At their best, such statements come off as trite platitudes that permit you off the hook so you don’t need to affect other people’s feelings. At their most horrible, these comments end up shame and blame people who are often dealing with incredibly difficult situations.
Toxic positivity can in fact harm people who are going through hard times. Rather than having the ability to share genuine human emotions and gain unconditional support, people find their feelings dismissed, ignored, or outright invalidated.
• It’s shame: When someone is misery, they need to know that their emotions are valid, but that they can find relief and love in their friends and family. Toxic positivity tells people that the emotions they are feeling are unacceptable.
• It causes fault: It sends a message that if you aren’t finding a way to feel positive, even in the face of calamity, that you are doing something wrong.
• It avoids authentic human emotion: Toxic positivity functions as an avoidance mechanism. When people engage during this sort of behavior, it allows them to sidestep emotional situations which may make them feel uncomfortable. But sometimes we turn these same ideas on ourselves, internalizing these toxic ideas. When we feel difficult emotions, we then discount, dismiss, and deny them.
• It prevents growth: It allows us to avoid feeling things that might be tender, but it also denies us the ability to face challenging feelings that can ultimately lead to growth and deeper insight.
• The “positive vibes only” mantra can be particularly jarring during times of intense personal distress. When people are dealing with situations like financial troubles, job loss, illness, or the loss of a beloved , being told that they have to seem on the bright side can seem downright cruel.
Toxic positivity can often be delicate, but by learning to allow the signs can assist you better identify this sort of behavior. Some signs include:
• Brushing off problems rather than in front of them
• Feeling guilty about being sad, angry, or dissatisfied
• Hiding your true feelings behind feel-good speech marks that seem more socially acceptable
• Hiding or disguise how you really feel
If you’ve been precious by toxic positivity—or if you recognize this kind of behavior in yourself— there are things that you can do to develop a healthier, more supportive approach. Some ideas include:
• It’s okay to feel more than one item. If you’re facing a challenge, it’s possible to feel nervous about the longer term and also hopeful that you simply will succeed. Your emotions are as complex because the situation itself.
• Focus on listening to others and show support. When someone expresses a difficult feeling, don’t shut them down with toxic platitudes. Instead, allow them to know that what they’re feeling is normal which you’re there to concentrate .
• Notice how you feel.

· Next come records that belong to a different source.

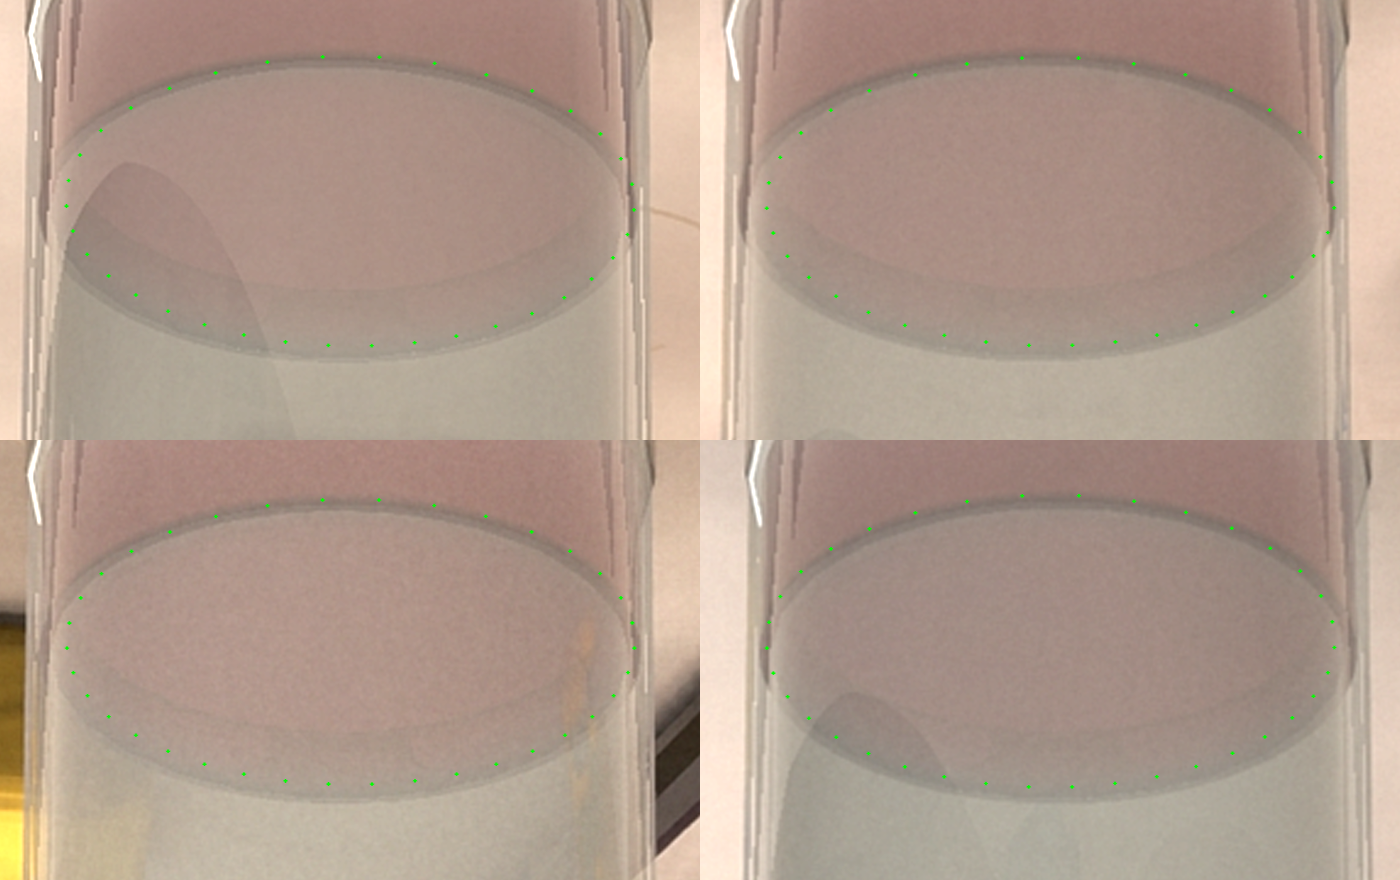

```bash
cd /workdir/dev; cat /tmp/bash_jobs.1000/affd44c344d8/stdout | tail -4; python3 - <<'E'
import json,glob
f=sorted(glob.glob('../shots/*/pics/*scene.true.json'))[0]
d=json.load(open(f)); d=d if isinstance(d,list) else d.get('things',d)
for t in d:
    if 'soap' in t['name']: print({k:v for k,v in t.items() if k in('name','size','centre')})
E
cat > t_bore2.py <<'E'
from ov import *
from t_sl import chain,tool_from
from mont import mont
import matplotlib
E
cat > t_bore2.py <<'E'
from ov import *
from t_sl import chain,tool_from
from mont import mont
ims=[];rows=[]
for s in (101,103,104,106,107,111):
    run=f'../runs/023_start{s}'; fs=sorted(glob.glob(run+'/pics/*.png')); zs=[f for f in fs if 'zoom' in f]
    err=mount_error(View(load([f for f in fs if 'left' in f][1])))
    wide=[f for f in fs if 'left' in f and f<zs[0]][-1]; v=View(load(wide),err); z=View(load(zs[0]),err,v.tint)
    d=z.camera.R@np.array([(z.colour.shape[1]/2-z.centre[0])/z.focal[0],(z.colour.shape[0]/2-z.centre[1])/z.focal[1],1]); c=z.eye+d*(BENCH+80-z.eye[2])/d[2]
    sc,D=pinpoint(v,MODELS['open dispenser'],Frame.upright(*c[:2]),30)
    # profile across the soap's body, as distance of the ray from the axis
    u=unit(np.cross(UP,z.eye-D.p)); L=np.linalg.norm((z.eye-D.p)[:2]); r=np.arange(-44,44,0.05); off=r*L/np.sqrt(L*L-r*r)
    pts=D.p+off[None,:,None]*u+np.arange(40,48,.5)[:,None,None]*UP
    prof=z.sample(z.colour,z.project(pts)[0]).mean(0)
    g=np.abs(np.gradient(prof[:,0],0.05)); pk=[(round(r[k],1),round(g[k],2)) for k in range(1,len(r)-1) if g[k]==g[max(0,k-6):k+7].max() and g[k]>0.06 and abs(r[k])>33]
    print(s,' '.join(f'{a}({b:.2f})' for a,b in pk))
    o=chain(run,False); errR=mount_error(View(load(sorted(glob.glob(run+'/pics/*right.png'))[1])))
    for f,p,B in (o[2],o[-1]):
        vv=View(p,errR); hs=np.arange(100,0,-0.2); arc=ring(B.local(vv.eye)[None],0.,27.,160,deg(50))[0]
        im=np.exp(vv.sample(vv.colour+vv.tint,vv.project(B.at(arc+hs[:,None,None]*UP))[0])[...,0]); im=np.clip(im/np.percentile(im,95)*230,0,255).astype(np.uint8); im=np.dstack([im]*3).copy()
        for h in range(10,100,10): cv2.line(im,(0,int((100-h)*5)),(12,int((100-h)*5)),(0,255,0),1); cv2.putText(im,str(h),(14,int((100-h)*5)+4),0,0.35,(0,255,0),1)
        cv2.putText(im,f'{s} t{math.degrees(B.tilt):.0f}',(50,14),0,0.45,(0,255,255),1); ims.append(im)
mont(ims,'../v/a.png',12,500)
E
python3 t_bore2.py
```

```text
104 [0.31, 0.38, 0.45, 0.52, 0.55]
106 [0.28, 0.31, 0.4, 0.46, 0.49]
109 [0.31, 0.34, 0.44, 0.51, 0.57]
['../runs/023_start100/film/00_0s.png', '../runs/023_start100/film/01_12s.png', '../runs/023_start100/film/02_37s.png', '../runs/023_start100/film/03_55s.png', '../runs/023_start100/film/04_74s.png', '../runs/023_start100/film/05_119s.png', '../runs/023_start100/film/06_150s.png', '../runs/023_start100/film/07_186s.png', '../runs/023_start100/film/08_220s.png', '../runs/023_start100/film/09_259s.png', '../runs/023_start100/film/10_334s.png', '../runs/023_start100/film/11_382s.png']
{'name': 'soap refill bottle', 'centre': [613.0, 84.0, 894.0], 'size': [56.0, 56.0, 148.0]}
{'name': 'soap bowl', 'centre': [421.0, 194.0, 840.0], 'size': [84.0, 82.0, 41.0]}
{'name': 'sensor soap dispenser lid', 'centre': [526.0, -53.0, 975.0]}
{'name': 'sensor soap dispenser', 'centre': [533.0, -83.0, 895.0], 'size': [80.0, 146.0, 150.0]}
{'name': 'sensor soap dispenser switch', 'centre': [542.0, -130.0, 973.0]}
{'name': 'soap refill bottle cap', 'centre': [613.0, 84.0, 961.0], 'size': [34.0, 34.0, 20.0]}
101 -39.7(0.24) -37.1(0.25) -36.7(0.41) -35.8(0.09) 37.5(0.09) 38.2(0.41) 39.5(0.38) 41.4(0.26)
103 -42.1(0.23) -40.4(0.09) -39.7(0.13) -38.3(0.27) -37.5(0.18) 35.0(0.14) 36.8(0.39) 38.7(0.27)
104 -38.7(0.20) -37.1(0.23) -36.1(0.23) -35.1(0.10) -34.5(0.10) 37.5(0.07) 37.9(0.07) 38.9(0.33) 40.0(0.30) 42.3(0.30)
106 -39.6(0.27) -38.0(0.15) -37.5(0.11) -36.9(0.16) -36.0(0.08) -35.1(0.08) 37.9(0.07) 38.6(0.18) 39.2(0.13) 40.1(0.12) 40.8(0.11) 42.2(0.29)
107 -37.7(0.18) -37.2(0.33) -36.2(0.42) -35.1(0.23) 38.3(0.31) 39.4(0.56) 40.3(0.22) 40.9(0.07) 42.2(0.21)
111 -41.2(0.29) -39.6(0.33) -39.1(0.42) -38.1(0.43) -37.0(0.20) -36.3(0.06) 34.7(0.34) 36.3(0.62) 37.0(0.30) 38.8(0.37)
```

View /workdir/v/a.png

Following “positive” social media accounts can sometimes function a source of inspiration, but concentrate to how you are feeling after you view and interact with such content. If you’re left with a way of shame or guilt after seeing “uplifting” posts, it’d flow from to toxic positivity. In such cases, judge limiting your social media consumption.
Give yourself permission to feel your feelings. in its place of trying to avoid difficult emotions, give yourself permission to feel them. These feelings are real, valid, and important. They can provide information and assist you see things a few situation that you simply got to work to vary .

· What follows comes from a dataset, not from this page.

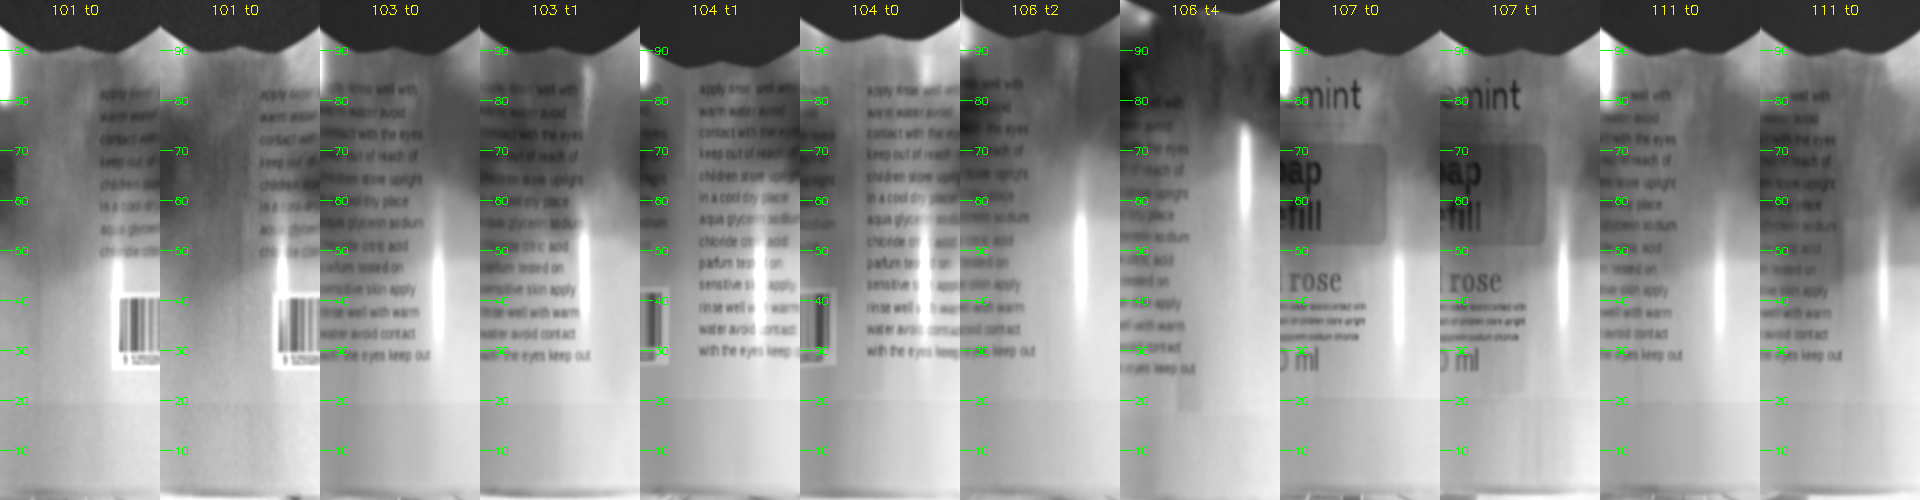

This doesn’t unavoidably mean that you simply simply should act on every emotion that you feel. Sometimes it’s important to take a seat together with your feelings and provides yourself the time and space to process things before you’re taking action.
So once you are browsing something hard, believe ways to offer voice to your emotions during a way that’s productive. Write in a journal. Talk to a friend. Research suggests that just putting what you’re feeling into words can help lower the intensity of these negative feelings.